Les manifestations sont désormais spontanées, numériques, difficilement chiffrables, sans organisateur – ou si peu – et rarement déclarées. Elles se sont multipliées sur l’ensemble du territoire national. Jusqu’à présent, les petites et moyennes villes étaient peu concernées par les phénomènes comme celui qu’elles ont pu connaître tous les samedis avec les « gilets jaunes ».
L’une des difficultés résidait dans le défaut d’organisation de nos services de renseignements pour comprendre ces manifestations nouvelles, qui touchent d’ailleurs l’ensemble du monde occidental, et dans le manque d’effectifs de police spécialistes de l’ordre public pour les organiser.

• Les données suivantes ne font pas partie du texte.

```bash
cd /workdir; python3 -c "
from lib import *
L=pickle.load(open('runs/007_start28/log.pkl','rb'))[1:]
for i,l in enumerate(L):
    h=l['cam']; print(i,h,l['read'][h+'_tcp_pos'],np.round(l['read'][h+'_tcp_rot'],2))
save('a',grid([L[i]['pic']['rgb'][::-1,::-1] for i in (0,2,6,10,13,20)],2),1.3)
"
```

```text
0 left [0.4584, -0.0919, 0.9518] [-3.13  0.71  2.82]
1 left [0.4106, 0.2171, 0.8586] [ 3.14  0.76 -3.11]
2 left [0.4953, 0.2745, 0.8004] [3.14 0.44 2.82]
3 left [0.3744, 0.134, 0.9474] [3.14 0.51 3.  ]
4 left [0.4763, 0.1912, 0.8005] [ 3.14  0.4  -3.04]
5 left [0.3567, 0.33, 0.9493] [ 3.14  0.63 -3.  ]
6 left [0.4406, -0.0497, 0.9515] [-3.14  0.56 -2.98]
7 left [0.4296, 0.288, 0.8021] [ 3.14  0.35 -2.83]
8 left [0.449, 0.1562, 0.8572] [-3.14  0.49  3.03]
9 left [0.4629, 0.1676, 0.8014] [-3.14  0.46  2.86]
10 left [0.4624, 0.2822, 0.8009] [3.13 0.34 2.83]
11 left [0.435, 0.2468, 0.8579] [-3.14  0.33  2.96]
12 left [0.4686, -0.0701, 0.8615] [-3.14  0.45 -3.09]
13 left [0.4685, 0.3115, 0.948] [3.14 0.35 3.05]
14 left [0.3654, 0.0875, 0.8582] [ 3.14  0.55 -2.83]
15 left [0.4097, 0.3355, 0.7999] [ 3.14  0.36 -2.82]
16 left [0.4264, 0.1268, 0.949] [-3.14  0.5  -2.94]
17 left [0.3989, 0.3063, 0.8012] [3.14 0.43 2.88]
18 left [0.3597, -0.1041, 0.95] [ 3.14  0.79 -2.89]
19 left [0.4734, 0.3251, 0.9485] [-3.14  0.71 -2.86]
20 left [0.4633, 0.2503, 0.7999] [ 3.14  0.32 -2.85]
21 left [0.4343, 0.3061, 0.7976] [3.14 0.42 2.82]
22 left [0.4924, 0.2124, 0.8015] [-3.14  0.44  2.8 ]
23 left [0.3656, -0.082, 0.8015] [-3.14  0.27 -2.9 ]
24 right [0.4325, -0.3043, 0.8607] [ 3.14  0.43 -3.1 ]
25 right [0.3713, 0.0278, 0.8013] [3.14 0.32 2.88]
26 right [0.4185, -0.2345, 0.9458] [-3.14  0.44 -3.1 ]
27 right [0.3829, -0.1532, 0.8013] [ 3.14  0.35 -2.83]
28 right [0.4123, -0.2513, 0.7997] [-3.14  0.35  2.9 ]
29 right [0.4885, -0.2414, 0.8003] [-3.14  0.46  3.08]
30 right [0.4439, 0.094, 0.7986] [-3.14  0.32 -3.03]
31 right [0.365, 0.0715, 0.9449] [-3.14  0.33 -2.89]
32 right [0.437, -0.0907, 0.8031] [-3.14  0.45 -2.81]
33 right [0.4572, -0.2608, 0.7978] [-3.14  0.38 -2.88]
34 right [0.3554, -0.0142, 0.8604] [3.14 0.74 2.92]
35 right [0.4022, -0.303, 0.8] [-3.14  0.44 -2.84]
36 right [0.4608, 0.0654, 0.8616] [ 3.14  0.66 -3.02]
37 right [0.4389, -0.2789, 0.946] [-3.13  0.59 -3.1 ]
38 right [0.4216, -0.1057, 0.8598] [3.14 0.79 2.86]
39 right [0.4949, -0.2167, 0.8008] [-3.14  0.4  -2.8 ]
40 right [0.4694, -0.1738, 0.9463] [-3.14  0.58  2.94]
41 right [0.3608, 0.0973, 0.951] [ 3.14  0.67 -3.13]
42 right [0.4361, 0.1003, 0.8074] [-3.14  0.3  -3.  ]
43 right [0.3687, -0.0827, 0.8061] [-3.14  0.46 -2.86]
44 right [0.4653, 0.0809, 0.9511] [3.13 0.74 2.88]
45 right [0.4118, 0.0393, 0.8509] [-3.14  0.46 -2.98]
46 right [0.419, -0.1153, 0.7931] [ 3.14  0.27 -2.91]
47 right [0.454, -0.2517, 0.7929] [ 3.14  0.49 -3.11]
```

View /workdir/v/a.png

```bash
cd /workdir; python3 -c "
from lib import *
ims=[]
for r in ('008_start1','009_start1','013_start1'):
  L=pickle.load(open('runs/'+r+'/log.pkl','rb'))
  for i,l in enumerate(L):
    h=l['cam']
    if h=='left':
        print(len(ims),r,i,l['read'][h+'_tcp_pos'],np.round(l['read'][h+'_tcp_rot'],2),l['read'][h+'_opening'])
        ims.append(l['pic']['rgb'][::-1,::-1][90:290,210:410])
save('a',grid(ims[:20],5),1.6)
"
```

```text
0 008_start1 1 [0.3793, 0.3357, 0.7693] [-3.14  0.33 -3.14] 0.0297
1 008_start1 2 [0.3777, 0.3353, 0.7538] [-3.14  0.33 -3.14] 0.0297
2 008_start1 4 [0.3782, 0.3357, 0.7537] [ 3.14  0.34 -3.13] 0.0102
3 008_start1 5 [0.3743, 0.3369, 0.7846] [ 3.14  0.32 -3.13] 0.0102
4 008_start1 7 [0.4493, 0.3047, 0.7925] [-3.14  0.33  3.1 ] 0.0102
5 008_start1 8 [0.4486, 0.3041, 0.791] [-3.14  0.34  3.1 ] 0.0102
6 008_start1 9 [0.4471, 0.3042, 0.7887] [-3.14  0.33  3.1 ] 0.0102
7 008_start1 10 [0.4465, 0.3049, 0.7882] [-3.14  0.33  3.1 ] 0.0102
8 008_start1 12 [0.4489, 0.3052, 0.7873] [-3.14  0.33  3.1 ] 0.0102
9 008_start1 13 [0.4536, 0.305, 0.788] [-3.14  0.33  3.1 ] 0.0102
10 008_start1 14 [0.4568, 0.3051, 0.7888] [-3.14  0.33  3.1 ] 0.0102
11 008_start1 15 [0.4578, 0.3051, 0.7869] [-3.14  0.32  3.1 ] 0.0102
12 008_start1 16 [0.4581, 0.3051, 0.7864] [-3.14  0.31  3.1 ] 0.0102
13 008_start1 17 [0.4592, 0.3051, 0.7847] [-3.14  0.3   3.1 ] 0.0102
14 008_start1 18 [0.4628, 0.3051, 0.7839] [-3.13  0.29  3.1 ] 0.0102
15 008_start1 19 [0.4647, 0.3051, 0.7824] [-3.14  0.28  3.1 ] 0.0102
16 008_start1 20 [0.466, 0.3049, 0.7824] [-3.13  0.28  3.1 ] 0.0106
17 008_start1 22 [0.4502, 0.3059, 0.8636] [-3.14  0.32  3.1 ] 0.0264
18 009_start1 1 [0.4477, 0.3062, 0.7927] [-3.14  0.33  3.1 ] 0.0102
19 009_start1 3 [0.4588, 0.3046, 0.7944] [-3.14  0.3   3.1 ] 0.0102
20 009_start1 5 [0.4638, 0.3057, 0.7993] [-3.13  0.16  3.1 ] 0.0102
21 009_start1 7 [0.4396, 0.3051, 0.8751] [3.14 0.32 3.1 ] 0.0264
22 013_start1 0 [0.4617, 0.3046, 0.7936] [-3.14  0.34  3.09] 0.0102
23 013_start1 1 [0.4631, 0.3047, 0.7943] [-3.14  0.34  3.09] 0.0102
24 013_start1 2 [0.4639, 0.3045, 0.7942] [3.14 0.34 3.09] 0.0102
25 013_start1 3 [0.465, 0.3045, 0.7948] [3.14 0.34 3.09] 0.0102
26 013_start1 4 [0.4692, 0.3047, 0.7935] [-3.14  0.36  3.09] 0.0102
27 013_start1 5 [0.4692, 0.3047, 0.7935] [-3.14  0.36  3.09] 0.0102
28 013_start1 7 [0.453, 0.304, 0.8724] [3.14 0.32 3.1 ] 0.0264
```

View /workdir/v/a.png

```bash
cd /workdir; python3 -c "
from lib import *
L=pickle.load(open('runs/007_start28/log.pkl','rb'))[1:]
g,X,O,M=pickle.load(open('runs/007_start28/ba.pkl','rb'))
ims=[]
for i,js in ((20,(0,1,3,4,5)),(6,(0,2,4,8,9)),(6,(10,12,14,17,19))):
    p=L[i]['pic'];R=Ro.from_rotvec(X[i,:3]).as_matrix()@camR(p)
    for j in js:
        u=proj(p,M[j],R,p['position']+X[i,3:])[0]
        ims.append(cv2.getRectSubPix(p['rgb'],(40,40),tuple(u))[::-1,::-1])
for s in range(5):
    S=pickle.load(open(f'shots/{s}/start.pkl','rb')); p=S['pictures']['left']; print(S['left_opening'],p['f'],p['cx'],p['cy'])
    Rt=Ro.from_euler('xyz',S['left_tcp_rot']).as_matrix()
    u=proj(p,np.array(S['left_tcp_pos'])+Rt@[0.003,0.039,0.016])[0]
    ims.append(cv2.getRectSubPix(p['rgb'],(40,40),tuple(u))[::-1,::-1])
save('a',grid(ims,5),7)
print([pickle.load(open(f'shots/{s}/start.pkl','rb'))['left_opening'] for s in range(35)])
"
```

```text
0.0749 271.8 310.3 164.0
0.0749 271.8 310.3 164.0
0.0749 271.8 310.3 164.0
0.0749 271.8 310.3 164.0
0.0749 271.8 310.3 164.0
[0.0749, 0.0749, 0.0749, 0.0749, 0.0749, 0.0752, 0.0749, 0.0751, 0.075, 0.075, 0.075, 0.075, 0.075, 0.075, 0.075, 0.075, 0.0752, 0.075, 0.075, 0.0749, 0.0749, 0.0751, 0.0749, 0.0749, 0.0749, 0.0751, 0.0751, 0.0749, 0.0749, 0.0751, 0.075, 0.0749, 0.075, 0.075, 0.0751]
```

Je suis malheureusement obligé de constater que quinze escadrons de gendarmerie mobile et de compagnies républicaines de sécurité (CRS) ont été supprimés ces vingt dernières années. Lorsque la crise des « gilets jaunes » est survenue, les policiers spécialisés dans l’ordre public, spécialisation qui suppose un entraînement, un matériel, des effectifs et une stratégie particuliers, étaient peu nombreux. Cela a forcé des policiers dont ce n’était pas le métier – je pense par exemple à des policiers municipaux – à intervenir.
Les difficultés étaient extrêmement graves non seulement pour les policiers eux-mêmes, mais également pour les manifestants. Or le rôle du ministre de l’intérieur est d’assurer la sécurité de ces derniers, y compris, paradoxe démocratique, quand ils manifestent contre la police.
Afin de tenir compte d’une telle difficulté d’ordre public et des nouvelles formes de manifestations, nous vous proposons – c’est la première fois depuis vingt-cinq ans pour le ministère de l’intérieur – la création de onze unités d’intervention, dont sept escadrons de gendarmerie mobile et quatre unités de CRS, sur le modèle de la « CRS 8 » ; nous aurons l’occasion d’évoquer la nouvelle stratégie d’ordre public, monsieur le rapporteur.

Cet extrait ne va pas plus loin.